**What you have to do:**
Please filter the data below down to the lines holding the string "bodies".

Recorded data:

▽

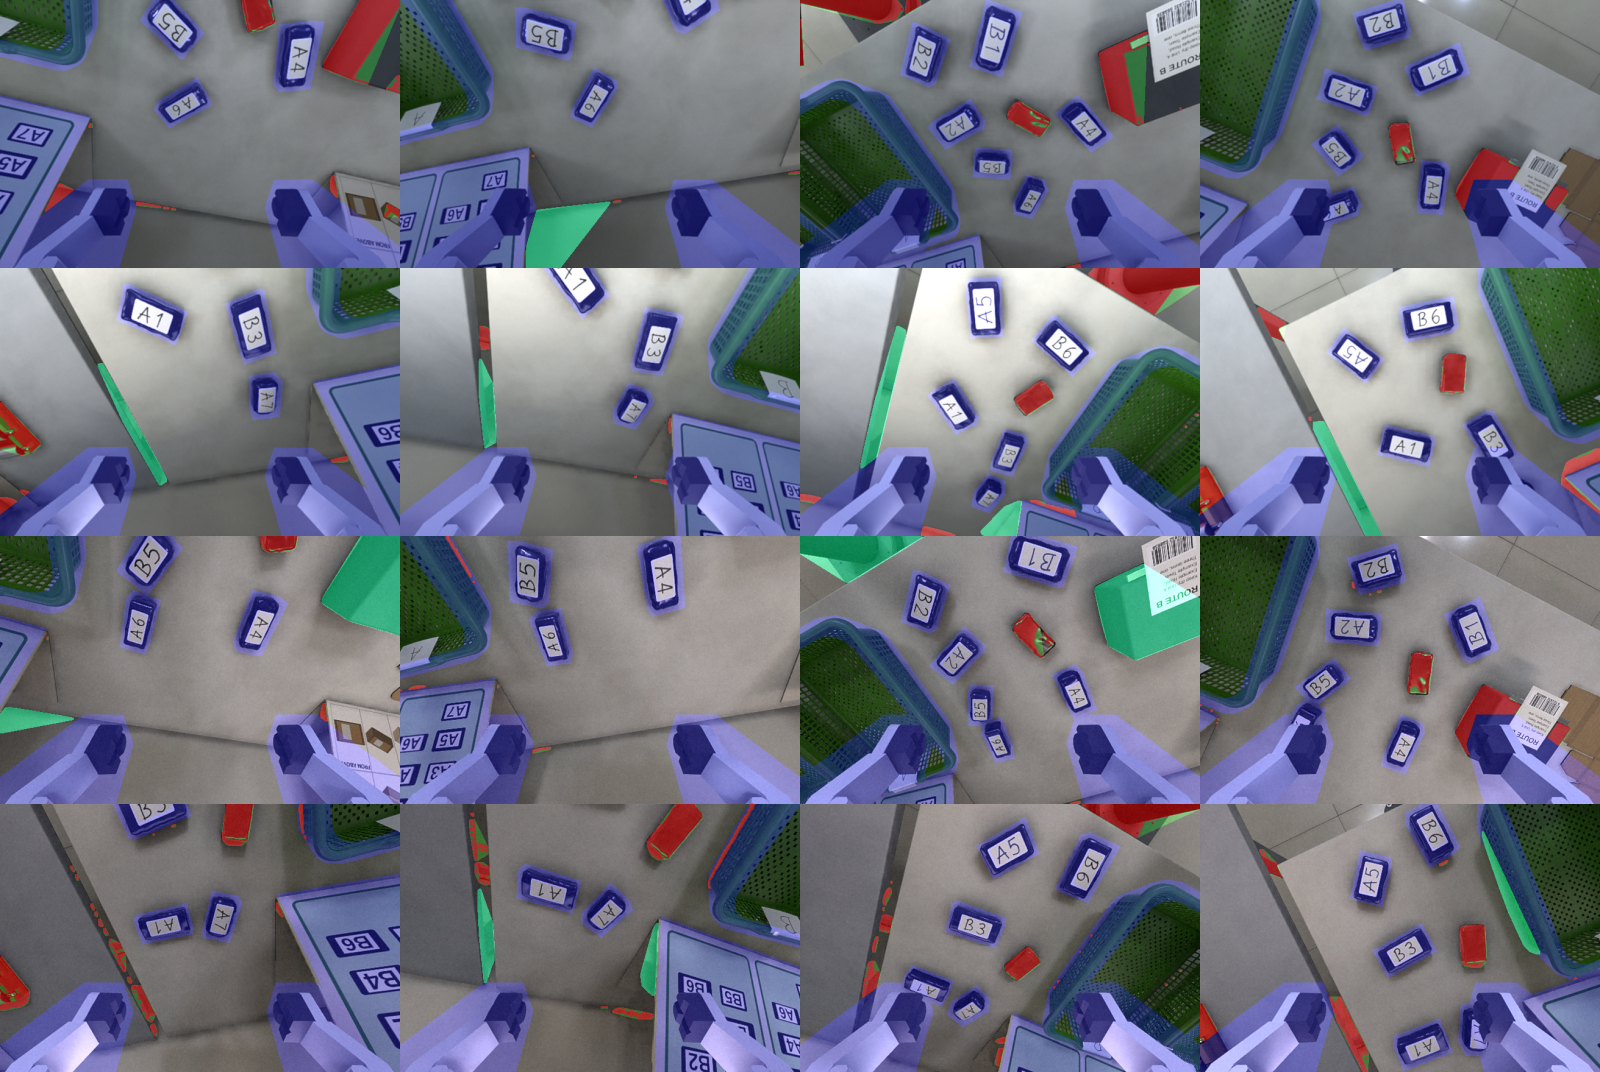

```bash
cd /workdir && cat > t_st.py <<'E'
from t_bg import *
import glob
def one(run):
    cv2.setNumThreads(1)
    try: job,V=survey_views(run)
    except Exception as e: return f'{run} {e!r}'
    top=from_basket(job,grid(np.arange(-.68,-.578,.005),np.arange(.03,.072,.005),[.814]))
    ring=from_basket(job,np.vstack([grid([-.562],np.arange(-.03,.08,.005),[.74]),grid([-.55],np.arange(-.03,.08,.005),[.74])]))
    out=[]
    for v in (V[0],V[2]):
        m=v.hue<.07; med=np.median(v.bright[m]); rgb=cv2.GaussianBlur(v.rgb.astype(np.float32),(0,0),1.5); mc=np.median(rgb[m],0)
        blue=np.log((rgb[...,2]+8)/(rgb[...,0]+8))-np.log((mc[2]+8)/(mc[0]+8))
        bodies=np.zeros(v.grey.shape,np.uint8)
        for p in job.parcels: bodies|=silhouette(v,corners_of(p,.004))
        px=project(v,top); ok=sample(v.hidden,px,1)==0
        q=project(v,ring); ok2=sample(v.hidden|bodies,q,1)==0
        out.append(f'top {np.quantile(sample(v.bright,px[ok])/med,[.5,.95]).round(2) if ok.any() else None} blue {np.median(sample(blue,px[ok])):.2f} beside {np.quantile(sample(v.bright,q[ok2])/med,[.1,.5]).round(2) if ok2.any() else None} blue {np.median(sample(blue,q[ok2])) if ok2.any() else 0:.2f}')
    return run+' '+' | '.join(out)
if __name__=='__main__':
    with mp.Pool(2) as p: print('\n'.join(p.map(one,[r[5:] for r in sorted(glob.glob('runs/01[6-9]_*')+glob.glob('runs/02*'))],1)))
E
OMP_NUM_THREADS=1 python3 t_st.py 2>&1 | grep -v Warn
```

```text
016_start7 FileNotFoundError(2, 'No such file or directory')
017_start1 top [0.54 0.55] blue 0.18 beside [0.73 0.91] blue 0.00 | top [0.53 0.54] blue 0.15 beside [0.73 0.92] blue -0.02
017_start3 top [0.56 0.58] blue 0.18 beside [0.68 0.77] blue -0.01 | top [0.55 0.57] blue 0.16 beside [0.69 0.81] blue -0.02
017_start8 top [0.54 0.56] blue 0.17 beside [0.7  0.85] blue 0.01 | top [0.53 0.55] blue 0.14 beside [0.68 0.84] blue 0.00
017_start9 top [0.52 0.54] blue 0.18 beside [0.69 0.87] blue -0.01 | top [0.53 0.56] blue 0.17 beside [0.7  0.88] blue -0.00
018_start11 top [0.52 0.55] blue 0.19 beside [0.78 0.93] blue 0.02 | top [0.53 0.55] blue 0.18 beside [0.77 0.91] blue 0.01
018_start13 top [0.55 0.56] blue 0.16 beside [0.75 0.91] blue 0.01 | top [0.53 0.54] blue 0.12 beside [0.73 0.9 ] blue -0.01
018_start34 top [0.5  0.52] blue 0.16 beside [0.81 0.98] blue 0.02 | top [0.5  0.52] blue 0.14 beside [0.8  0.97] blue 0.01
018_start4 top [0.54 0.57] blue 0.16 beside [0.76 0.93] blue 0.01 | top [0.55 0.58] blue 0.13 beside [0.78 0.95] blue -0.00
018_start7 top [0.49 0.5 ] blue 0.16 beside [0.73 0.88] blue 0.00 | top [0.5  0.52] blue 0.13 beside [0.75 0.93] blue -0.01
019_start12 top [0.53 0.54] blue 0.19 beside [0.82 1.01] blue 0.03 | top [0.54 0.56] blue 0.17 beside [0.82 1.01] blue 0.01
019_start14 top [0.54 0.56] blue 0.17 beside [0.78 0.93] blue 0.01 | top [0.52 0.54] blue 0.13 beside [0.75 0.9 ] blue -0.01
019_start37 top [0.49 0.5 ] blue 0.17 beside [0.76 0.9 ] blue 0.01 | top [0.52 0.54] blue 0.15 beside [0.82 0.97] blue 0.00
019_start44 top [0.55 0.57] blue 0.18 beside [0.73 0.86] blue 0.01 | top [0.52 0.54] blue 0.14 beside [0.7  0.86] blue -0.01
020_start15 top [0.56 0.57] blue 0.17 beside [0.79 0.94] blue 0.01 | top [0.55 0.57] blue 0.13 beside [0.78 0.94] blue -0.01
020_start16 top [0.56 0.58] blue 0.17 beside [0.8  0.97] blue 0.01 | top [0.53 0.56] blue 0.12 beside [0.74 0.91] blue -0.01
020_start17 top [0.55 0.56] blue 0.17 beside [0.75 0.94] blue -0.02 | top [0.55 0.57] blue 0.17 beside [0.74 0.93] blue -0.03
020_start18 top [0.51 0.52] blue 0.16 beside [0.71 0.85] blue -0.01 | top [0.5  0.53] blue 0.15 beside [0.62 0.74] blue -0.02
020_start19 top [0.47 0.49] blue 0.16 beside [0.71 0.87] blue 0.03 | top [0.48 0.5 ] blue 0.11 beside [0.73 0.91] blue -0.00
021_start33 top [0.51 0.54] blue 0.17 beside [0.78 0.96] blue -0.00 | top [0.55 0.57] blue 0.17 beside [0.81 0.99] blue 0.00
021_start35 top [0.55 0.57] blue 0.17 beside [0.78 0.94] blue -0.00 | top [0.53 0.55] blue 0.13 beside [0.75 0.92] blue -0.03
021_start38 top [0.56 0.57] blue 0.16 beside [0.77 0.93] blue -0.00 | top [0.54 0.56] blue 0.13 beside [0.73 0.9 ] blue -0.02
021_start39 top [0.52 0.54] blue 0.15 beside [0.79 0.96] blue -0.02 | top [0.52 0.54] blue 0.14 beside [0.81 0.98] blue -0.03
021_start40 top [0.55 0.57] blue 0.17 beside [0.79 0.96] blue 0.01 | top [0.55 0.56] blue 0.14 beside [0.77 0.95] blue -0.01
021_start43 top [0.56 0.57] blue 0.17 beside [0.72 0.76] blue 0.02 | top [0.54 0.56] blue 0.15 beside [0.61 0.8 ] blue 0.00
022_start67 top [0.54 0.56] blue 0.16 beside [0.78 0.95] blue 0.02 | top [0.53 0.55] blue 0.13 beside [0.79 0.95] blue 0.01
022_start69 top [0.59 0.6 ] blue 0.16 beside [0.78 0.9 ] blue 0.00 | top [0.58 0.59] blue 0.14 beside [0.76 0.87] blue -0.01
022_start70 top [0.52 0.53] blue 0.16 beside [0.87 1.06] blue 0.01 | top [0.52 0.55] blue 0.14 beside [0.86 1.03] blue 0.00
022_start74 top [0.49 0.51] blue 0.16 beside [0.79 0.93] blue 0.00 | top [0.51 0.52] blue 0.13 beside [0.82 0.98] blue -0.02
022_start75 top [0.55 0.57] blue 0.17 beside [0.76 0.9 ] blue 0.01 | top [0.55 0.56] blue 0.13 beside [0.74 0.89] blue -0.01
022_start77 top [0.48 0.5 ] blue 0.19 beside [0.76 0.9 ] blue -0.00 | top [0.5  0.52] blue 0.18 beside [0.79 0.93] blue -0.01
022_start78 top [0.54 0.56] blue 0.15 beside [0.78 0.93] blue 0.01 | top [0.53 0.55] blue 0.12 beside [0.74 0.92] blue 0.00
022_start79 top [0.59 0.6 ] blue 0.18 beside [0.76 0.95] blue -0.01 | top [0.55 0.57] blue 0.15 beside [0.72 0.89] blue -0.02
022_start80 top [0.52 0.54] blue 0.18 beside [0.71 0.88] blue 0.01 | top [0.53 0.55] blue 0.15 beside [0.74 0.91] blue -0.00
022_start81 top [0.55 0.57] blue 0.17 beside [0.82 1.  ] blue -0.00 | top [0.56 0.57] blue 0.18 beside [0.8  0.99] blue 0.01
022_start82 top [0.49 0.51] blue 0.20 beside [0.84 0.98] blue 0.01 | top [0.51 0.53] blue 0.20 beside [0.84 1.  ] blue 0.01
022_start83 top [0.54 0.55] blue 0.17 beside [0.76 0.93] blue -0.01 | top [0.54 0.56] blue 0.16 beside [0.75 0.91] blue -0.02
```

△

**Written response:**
        bodies=np.zeros(v.grey.shape,np.uint8)
        for p in job.parcels: bodies|=silhouette(v,corners_of(p,.004))
        q=project(v,ring); ok2=sample(v.hidden|bodies,q,1)==0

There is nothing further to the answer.